Welcome to Part 1 of our blog series, #LeadWithOptus. Over the next nine weeks, we will be reading and sharing feedback from the book Leaders Eat Last by Simon Sinek. Optus employees have been asked to read and reflect on the ideas in Leaders Eat Last to help them challenge their thinking and develop their leadership skills. Here at Optus, we believe that while everyone may not be in a leadership role in the traditional sense, everyone can lead and help advance the company.

The blogs are going to be structured in the following format:

  • Takeaways – overarching themes of each part
  • Quotes – employees favorite quotes
  • Day-To-Day – how we can incorporate the ideas into our day-to-day lives
  • Lead The Way – how we can utilize the ideas to make us better leaders
  • Sum It Up – each part summed up into three, easy words

We hope you will read along with us on this journey to become better leaders. Don’t forget to follow along with us on LinkedIn each week with the hashtag, #LeadWithOptus.

TAKEAWAYS

The overarching themes from Part 1 are trust, empathy, sacrifice, and selflessness. Leaders who are empathetic and willing to sacrifice themselves for their team create a circle of safety where employees can truly trust their leader and feel more confident with their own decisions. Those same employees take risks and work harder to move the company forward each and every day. The domino effect is everyone feeling like a team and using the term “we” instead of “me” and placing the betterment of “all” over “I.”

FAVORITE QUOTES

  • “A leader who takes care of their people and stays focused on the well-being can never fail.”
  • “Misery may love company, but it’s the companies that love misery that suffer the most.”
  • “We cannot tell people to trust us. We cannot instruct people to come up with big ideas. And we certainly can’t demand that people cooperate. These are always results – the results of feeling safe and trusted among the people with whom we work.”
  • “The true price of leadership is the willingness to place the needs of others above your own. Great leaders truly care about those they are privileged to lead and understand that the true cost of the leadership privilege comes at the expense of self-interest.”

DAY-TO-DAY

Our employees had a lot of great ideas for how they could implement ideas from Part 1 into their day-to-day lives.

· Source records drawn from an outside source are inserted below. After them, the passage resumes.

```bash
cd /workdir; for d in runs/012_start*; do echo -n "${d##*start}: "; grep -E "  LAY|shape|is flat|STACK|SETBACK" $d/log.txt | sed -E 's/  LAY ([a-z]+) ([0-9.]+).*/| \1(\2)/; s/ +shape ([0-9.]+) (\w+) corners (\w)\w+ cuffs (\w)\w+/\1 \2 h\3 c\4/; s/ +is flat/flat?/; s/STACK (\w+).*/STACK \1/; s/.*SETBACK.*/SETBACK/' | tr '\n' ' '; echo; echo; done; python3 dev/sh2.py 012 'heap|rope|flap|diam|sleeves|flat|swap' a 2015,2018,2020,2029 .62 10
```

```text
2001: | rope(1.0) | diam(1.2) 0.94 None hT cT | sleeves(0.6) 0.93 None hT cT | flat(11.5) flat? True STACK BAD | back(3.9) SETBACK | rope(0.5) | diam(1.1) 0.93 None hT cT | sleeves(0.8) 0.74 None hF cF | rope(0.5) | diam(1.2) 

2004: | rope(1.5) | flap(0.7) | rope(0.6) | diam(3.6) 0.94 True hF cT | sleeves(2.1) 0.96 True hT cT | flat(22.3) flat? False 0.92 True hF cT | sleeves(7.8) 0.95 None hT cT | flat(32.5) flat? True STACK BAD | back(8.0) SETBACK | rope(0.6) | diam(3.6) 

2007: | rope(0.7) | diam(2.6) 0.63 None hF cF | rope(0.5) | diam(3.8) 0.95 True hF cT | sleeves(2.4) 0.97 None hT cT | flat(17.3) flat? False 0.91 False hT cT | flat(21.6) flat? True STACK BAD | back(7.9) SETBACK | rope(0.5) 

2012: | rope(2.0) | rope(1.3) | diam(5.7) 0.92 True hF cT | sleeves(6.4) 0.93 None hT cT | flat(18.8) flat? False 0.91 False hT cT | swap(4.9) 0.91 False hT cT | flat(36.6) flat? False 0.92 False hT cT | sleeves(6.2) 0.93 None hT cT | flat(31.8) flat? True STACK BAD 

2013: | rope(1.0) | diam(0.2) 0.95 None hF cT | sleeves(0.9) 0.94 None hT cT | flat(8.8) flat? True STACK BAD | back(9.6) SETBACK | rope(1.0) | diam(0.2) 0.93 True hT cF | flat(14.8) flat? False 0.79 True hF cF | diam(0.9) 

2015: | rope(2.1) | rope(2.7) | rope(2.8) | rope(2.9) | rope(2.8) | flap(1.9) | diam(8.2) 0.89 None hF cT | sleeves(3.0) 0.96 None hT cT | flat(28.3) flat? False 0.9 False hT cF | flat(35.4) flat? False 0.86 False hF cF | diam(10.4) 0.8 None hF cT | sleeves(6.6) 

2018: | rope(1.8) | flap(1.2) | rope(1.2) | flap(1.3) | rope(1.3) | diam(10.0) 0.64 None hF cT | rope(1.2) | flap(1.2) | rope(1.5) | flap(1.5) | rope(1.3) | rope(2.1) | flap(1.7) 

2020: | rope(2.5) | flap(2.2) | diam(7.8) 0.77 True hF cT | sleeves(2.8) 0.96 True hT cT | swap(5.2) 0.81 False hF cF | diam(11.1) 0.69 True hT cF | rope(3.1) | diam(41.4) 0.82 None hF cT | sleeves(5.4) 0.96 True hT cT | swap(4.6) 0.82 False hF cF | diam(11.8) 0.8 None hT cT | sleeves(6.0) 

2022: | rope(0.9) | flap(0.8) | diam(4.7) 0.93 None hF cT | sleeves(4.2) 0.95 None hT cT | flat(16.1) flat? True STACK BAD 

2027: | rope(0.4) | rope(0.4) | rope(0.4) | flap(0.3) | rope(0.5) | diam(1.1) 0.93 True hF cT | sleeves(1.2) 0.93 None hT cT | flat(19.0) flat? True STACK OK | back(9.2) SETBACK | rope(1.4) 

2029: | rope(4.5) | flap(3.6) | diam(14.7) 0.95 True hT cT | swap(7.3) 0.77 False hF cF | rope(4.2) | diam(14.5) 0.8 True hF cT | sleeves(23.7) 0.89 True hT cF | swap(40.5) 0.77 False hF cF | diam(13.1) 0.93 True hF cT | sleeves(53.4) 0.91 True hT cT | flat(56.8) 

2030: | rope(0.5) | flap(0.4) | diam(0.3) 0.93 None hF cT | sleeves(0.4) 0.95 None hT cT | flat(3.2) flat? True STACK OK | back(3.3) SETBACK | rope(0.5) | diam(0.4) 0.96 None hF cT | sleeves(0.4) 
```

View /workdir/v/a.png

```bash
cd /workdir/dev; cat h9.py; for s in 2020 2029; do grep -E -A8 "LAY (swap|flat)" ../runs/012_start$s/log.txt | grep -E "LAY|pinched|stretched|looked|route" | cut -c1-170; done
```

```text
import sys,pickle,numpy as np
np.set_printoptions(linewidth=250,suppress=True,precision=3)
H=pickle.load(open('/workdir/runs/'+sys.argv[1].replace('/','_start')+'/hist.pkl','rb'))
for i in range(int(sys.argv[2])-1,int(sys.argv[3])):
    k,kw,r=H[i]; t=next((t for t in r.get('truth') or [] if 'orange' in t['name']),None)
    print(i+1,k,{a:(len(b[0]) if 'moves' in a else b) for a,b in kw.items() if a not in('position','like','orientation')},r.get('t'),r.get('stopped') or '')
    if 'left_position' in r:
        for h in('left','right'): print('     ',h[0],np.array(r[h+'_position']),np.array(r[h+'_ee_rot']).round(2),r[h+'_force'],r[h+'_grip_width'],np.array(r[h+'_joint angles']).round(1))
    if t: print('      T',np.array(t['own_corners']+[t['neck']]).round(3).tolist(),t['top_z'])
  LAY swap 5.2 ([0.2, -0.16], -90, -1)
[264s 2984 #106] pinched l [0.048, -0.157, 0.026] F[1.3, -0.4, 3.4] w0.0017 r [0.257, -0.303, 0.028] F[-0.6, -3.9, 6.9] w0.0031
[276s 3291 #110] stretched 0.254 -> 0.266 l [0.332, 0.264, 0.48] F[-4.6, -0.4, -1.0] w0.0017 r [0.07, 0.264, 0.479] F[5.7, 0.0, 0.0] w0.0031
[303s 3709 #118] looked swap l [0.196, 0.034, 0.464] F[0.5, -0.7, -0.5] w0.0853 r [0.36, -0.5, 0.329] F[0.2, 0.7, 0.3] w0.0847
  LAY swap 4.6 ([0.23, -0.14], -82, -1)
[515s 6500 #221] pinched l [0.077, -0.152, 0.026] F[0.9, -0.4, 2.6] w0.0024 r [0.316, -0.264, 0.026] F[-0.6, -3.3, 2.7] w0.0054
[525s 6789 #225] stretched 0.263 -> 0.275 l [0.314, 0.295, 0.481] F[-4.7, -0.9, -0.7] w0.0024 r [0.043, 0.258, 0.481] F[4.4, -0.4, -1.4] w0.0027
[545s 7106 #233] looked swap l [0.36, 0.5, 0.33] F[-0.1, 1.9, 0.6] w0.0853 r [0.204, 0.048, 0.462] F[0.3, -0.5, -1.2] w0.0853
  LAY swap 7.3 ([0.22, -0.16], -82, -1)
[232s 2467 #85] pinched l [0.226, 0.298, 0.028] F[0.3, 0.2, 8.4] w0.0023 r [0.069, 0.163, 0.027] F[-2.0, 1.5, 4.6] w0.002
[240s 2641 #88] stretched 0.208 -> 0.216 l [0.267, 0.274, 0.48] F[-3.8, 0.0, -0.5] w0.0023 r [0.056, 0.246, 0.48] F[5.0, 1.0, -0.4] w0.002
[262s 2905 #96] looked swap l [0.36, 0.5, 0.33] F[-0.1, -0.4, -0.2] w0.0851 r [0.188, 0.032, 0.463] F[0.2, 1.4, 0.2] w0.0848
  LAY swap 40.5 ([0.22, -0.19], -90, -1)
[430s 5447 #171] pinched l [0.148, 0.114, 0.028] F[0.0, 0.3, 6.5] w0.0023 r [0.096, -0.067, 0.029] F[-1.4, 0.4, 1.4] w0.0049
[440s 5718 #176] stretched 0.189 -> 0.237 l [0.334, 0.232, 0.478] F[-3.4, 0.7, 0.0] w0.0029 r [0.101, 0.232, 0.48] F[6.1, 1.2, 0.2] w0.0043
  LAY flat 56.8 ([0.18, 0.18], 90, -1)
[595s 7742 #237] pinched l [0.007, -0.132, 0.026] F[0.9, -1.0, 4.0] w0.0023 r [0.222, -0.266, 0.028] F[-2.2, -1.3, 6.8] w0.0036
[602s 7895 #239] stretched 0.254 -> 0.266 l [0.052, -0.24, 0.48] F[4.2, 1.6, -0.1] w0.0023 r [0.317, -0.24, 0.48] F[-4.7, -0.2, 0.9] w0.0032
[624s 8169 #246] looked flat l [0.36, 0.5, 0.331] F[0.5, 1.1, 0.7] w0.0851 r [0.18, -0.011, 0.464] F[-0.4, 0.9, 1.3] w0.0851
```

  • Be first to extend trust to co-workers. This, in turn, will help you earn their trust.
  • Bringing ill feelings from work home with you will negatively affect your relationships with your kids and spouse. If you enjoy what you do, even if you work long hours, your home life will be happier.
  • Invest in getting to know your team on a personal level.
  • Understand that all actions have a ripple effect.
  • Put others first.
  • Be more empathetic.
  • Treat everyone with respect, no matter their position or title at work.

LEAD THE WAY

Being a leader means more than being in a management position. Leadership can take many forms, whether at work or at home. Some great ideas for how to improve your leadership skills include:

  • Make your team members feel safe. This safety will open the door for better communication, creativity, and innovation.
  • Make sure that our employees know why each of their roles is important.
  • Include others outside of your direct department in your circle of safety so that the company is strong as a whole, not just departmentally.

SUM IT UP

  • Trust other people.
  • Invest in others.
  • Protect your team.
  • Change is good.
  • Empathy, Biology, Trust
  • Responsibility, Trust, Team

We hope you join us next week for Part 2: Powerful Forces.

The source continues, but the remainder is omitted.